2. Write another program which decodes the code of part 1 using the Berlekamp-Massey algorithm to decode up to three errors. Test your program in two ways:
   1. First, take a lengthy file, encode it, then decode it, and make sure that the decoded file is identical to the original file. For this test, you should create a stand-alone program which accepts two command-line arguments, the name of the encoded file and the name of the decoded file.
   2. Second, generate all possible patterns of up to three bits, and show that the decoder is able to correct them all. (This will probably need to be a separate program from the previous one.) This task will be easier if you write your decoder as a subroutine, say bchdecode(char *instream, char *outstream), which takes the input stream and returns a decoded output stream.

      Since the code is linear, go ahead and assume that the all-zero code word is sent, and simply generate the error pattern. To generate all patterns of up to three bits, you may want to use a piece of code like the following. Even though it produces some error patterns more than once, it is thorough and easy.

      
      ...
      char bit[15];
      char decodedbit[15];
      /* generate patterns of three bits */
      for(b1 = 0; b1 < 15; b1++) {            /* first error bit */
         for(b2 = 0; b2 < 15; b2++) {         /* second error bit */
            for(b3 = 0; b3 < 15; b3++) {      /* third error bit */
               for(i = 0; i < 15; i++)        /* set all prior bits to zero */
                  bit[i] = 0;
               /* now assign the error bits */
               bit[b1] = 1;
               bit[b2] = 1;
               bit[b3] = 1;
      
               bchdecode(bit,decodedbit);  /* <--- this is the subroutine you write */
      
               /* see if any errors left */
               for(i = 0; i < 15; i++) {
                  if(decodedbit[i]) {
                    printf("error on bitstream: ");
                    for(j = 0; j < 15; j++) {
                       printf("%d",decodedbit[j]);
                    }
                    printf("\n");
                    break;
                  }
               }
            }
         }
      }
      

   You should provide a list of all the patterns of three errors that your program was not able to correct. There should be none! Don't give me a list of the errors it was able to correct - it would be pages long.
3. Write a stand-alone program that systematically encodes a (255,249) Reed-Solomon decoder capable of correcting up to three errors. Use
   
   $$p(x) = 1+x+x^2+x^7+x^8.$$
   
   
   as the primitive polynomial to generate the field, and use a narrow-sense Reed-Solomon code. This program should accept command-line arguments, as in

   
   rsencode inputfile codedfile
   

4. Write a stand-alone program that decodes the Reed-Solomon code from the last step. The program should accept command-line arguments, as in

   
   rsdecode codedfile decodedfile
   

   Use the Berlekamp-Massey decoding algorithm.

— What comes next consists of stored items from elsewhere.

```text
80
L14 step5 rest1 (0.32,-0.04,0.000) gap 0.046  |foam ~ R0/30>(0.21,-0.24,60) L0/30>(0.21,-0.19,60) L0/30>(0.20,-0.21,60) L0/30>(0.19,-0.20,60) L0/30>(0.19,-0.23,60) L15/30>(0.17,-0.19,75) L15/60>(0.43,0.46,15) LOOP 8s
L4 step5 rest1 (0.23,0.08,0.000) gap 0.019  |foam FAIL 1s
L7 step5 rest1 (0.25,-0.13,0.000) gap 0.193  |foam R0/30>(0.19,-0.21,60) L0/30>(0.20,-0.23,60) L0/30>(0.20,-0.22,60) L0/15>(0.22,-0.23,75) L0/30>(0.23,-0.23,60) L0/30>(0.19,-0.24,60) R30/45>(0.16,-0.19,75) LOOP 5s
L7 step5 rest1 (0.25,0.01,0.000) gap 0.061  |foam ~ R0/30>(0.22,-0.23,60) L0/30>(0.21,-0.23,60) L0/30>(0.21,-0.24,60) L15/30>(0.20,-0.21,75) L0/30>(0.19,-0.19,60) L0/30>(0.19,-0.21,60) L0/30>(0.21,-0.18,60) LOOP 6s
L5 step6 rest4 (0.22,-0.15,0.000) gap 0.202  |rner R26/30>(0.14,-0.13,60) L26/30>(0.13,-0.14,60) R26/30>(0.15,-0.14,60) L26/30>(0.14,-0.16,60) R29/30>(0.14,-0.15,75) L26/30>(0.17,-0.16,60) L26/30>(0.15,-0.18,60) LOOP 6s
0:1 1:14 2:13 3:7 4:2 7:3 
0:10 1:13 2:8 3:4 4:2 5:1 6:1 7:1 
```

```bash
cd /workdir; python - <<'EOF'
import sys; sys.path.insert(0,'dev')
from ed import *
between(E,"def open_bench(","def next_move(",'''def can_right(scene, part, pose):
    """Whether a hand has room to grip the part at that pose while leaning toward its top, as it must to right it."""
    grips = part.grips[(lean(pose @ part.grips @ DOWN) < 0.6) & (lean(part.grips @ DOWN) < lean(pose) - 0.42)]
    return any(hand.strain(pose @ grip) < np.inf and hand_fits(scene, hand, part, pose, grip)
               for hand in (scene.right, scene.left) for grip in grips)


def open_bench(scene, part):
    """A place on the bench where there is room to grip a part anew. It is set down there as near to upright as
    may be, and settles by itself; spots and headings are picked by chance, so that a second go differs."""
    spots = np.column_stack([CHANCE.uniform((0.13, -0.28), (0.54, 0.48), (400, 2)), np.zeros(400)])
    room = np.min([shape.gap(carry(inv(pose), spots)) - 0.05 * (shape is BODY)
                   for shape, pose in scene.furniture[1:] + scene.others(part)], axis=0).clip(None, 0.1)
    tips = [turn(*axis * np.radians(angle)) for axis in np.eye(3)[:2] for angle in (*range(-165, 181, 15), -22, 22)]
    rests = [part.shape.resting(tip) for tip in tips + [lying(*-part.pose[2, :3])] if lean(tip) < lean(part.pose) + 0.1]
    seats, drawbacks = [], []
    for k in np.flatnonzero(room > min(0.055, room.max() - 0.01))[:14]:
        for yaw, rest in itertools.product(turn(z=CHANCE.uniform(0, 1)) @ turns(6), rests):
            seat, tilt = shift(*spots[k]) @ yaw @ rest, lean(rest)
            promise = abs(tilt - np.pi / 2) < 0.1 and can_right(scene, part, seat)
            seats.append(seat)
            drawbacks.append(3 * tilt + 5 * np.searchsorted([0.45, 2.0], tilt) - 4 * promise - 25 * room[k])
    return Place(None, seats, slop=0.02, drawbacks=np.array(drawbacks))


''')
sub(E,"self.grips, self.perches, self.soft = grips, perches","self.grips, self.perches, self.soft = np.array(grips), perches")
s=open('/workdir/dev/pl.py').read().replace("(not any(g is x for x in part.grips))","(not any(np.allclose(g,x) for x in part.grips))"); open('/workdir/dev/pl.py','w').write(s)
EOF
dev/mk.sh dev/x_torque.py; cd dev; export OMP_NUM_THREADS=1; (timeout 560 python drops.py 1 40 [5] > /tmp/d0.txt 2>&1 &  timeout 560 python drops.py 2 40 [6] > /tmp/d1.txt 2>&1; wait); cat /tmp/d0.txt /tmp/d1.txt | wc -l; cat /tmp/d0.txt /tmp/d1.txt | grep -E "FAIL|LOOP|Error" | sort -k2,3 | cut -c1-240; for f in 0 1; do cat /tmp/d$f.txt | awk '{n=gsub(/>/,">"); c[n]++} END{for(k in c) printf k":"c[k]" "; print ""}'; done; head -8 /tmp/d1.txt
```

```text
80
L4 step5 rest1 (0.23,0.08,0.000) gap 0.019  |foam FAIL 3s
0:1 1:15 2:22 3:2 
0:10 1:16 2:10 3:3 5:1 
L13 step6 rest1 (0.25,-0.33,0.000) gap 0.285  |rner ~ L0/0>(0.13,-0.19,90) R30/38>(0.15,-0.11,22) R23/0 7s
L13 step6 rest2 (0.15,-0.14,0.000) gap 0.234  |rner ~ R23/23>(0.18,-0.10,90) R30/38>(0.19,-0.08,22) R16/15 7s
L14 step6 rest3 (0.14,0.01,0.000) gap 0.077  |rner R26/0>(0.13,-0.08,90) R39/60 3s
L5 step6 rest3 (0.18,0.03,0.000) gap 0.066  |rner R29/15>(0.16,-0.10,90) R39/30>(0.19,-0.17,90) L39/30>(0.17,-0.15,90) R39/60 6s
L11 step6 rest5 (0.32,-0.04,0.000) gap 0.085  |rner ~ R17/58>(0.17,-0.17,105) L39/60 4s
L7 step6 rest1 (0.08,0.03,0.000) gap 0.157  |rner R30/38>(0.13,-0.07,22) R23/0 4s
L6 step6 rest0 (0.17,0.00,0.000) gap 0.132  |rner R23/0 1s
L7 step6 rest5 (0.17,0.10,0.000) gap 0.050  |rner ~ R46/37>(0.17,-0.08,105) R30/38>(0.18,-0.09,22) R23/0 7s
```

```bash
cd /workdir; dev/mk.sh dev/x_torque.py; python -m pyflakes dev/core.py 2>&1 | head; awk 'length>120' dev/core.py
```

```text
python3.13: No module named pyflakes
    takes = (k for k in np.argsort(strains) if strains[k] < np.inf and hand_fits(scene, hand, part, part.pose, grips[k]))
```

   Test your decoder by generating at least 1000 random patterns of up to three nonzero digits out of the 255, with the other digits equal to zero, and verify that your decoder is able to correct them all. (This may require a separate program, or a separate mode of operation.

5. Also, test your program by passing a very large encoded file through the channel model program you developed for Program 4. Count the number of errors before decoding, and after decoding.

6. Extra credit: Provide another implementation of the Reed-Solomon decoder using Euclidean algorithm decoding.

Turn in your program listings, errors not corrected (if any!), and a discussion of items learned, issues, problems, etc.